Lowe’s Companies, Inc. (NYSE:LOW) – The second-largest U.S. home improvement retailer popped up on our scanners within the first 20 minutes of the trading session after one investor appears to have initiated a sizeable risk reversal in the January 2011 contract. LOW’s shares are currently down 1.00% at $22.11 just before 10:55 am in New York trading. It looks like the options strategist purchased 910,000 shares of the underlying stock at a price of $22.15, sold 14,000 calls at the January 2011 $22.5 strike for a premium of $0.72 apiece, and purchased 14,000 puts at the lower January 2011 $20 strike at a premium of $0.30 each, on a 0.65 delta. The trade seems to have been built on the expectation that LOW’s shares will move sharply lower ahead of January 2011 expiration. The home improvement retailer’s shares underperformed the most recent S&P rally that was largely led by consumer-sensitive stocks. With the broad-market rally cooling off, the investor is predicting shares in LOW will slide lower in the next couple of months. Lowe’s shares hit their current 52-week low of $19.35 on August 11, 2010.

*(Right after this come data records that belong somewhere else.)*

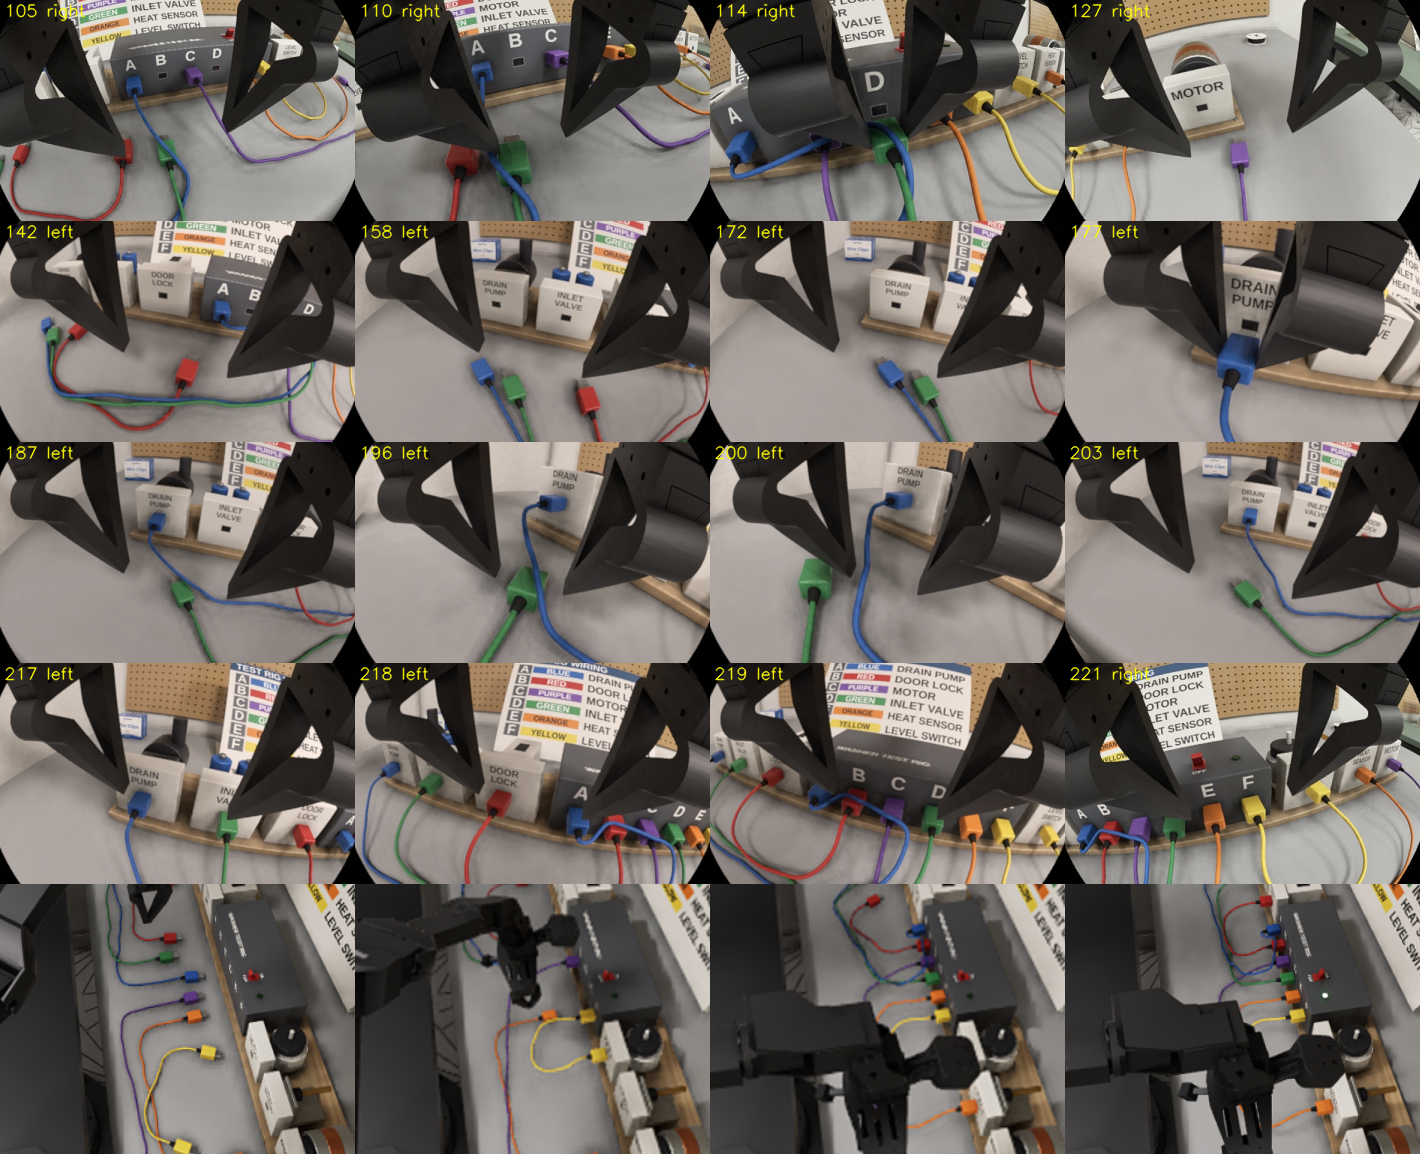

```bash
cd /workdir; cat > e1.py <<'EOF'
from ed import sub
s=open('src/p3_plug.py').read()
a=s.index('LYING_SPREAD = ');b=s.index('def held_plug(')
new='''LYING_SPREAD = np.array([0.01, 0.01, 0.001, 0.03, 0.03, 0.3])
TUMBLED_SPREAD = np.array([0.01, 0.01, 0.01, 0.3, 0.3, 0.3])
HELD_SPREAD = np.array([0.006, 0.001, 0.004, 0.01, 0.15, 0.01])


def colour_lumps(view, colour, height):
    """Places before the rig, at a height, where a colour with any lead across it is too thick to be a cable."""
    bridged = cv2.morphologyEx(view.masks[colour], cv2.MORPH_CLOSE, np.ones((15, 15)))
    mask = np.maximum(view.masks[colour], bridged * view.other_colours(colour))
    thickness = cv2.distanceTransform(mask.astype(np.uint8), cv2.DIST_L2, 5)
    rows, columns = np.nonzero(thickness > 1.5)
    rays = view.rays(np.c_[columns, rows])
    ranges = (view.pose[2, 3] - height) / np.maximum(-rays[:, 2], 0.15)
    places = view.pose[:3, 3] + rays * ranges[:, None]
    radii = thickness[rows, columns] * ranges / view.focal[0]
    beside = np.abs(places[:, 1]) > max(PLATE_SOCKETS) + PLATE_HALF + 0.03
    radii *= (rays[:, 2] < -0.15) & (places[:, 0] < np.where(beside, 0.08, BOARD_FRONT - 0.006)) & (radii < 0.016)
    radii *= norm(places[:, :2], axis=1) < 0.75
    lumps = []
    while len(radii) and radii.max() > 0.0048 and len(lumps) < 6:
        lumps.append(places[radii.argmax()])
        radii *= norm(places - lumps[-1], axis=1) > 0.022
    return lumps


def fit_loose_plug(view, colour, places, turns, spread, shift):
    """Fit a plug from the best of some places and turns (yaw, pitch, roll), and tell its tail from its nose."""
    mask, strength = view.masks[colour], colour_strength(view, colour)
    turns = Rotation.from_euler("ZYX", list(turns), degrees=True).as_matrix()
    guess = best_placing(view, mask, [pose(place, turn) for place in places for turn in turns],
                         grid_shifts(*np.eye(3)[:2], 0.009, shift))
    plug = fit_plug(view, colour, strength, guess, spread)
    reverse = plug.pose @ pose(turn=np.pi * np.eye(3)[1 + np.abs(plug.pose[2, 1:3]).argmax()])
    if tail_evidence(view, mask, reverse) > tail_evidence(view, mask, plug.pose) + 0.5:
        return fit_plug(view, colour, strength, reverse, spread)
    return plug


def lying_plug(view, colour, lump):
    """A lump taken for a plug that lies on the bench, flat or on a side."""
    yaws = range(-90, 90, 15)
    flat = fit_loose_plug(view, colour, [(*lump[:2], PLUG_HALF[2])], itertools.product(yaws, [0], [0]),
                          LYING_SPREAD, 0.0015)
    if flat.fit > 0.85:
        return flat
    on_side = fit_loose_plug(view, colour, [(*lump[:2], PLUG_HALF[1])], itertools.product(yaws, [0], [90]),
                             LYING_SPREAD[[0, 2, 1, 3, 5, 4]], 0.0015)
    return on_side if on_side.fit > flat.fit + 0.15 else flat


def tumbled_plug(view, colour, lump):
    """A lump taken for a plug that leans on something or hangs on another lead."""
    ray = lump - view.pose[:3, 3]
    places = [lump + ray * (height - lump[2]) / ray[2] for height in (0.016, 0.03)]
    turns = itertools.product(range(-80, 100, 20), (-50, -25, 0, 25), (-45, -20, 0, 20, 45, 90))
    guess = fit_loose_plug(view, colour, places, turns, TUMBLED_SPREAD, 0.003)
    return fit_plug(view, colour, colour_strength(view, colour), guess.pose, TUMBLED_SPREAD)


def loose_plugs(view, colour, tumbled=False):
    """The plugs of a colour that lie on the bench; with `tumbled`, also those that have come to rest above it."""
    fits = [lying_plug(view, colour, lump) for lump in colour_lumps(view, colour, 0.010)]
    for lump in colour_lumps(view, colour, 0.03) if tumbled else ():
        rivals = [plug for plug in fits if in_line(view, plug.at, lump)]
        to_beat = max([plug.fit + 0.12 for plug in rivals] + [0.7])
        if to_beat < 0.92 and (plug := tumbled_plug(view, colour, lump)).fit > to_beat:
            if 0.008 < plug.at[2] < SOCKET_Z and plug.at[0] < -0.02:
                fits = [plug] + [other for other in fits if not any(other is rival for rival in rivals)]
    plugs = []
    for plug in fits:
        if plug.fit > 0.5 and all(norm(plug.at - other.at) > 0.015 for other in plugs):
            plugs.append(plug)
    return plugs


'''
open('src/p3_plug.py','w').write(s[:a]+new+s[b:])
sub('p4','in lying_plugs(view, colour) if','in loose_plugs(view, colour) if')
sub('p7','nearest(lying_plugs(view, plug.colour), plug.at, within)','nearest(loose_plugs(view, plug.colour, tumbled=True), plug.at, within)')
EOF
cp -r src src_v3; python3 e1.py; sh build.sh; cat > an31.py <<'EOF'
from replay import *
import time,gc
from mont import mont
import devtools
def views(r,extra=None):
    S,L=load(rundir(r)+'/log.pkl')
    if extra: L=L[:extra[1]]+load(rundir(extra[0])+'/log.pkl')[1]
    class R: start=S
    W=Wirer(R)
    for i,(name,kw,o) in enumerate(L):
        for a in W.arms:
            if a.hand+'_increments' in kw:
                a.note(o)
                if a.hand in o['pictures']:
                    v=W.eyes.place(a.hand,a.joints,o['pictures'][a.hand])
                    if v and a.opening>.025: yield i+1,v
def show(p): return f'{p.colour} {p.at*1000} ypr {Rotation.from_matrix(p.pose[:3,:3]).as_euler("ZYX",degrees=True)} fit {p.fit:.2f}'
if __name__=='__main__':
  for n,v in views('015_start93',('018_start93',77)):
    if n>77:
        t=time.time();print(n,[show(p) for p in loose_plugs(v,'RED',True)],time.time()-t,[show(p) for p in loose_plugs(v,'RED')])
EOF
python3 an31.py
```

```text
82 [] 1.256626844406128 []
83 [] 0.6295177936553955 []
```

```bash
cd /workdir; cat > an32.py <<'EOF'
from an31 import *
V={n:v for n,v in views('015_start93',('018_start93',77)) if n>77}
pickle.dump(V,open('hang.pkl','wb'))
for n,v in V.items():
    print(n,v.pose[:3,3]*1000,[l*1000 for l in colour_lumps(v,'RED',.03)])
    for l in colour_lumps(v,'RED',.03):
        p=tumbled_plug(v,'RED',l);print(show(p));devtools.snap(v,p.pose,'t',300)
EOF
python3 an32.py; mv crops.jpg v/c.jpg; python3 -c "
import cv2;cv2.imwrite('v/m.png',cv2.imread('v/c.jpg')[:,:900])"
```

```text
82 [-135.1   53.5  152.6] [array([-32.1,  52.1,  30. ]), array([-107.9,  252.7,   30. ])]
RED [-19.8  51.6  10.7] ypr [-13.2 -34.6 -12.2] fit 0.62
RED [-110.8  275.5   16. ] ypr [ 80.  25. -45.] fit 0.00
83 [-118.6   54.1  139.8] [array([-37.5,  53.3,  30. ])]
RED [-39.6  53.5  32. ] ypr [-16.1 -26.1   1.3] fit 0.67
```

Nuance Communications, Inc. (NASDAQ:NUAN) – Shares of the speech-recognition software provider jumped 12.15% at the start of the trading day to hit an intraday- and new 2-year high of $19.19 after Apple Inc.’s Steve Wozniak said in a tech-blog video clip that the company recently purchased Nuance. NUAN posted better-than-expected fourth-quarter earnings after the closing bell on Monday, but did not mention any merger with Apple and today called Wozniak’s words speculative. The firm earned $0.33 a share, beating average analyst expectations by a penny. Shares in Nuance are currently up 4.9% at $17.95 as of 11:15 am. The takeover chatter sent speculators into a call-option feeding frenzy on Nuance right out of the gate this morning. Investors expecting shares in NUAN to continue higher picked up more than 1,500 calls at the December $19 strike for a premium of $0.64 each, and scooped up nearly 2,000 calls at the higher December $20 strike at an average premium of $0.46 apiece. The December $21 strike, which is currently the highest available strike price in the front month, generated volume of 3,485 calls in the first half of the session versus zero previously existing open interest at that strike. It looks like the majority of those call options were purchased by bullish players for an average premium of $0.32 a-pop. Call buyers at the December $21 strike make money if NUAN’s shares surge 18.8% over the current price of $17.95 to surpass the average breakeven point at $21.32 by expiration day next month. Rising demand for options on Nuance and takeover speculation lifted the stock’s overall reading of options implied volatility 10.9% to 44.05% by 11:30 am.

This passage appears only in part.